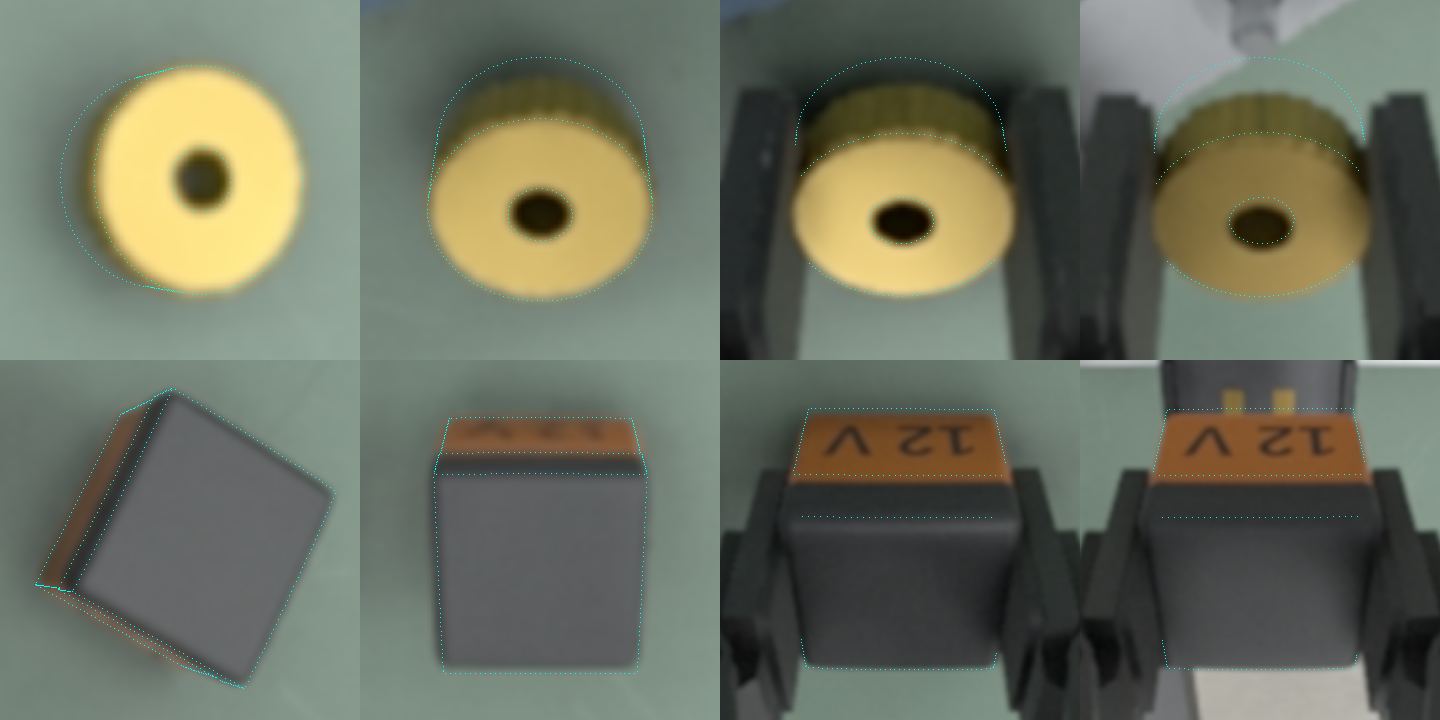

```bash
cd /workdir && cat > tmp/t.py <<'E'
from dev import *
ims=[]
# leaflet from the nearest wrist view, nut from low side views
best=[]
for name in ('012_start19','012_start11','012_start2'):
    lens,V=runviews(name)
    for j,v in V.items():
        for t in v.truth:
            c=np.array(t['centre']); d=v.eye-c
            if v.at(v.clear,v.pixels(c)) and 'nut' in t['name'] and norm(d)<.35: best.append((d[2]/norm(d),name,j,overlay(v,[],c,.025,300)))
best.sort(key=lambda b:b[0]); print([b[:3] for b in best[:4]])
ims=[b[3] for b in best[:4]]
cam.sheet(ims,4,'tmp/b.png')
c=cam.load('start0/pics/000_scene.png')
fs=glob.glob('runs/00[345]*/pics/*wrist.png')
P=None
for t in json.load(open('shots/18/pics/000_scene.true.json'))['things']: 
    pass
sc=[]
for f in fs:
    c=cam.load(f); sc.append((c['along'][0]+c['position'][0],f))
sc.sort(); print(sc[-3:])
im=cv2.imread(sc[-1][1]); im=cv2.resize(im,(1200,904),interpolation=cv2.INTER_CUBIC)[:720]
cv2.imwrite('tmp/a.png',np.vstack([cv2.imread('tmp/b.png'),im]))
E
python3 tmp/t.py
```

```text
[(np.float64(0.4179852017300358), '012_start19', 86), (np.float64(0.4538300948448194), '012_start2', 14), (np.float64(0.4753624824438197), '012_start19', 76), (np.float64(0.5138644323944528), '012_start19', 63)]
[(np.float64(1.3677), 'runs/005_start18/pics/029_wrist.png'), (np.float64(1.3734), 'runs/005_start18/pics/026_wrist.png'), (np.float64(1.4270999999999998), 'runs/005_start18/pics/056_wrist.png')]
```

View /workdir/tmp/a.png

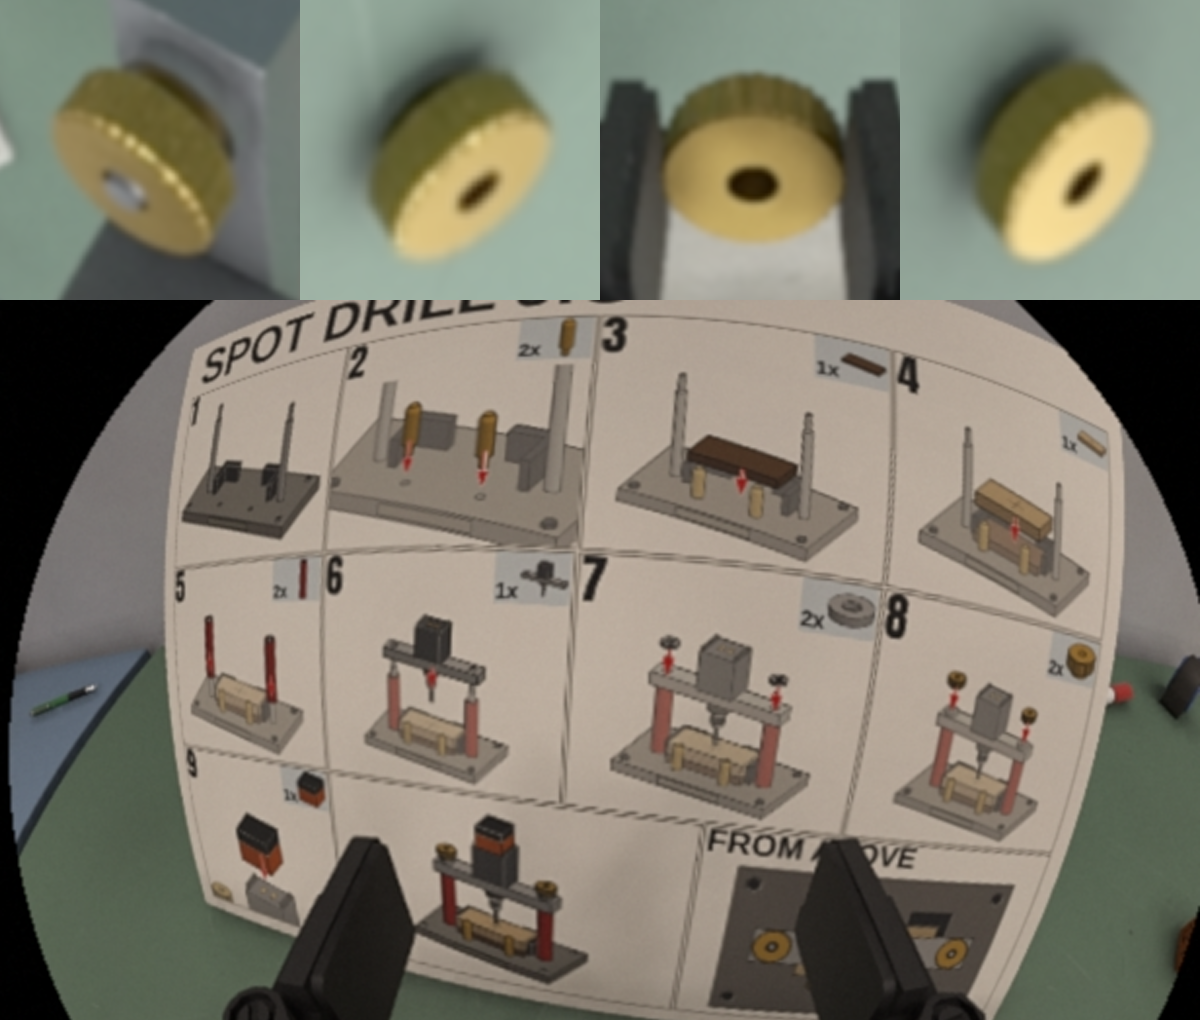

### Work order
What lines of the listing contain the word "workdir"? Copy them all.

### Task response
cd /workdir && cat > tmp/t.py <<'E'
View /workdir/tmp/a.png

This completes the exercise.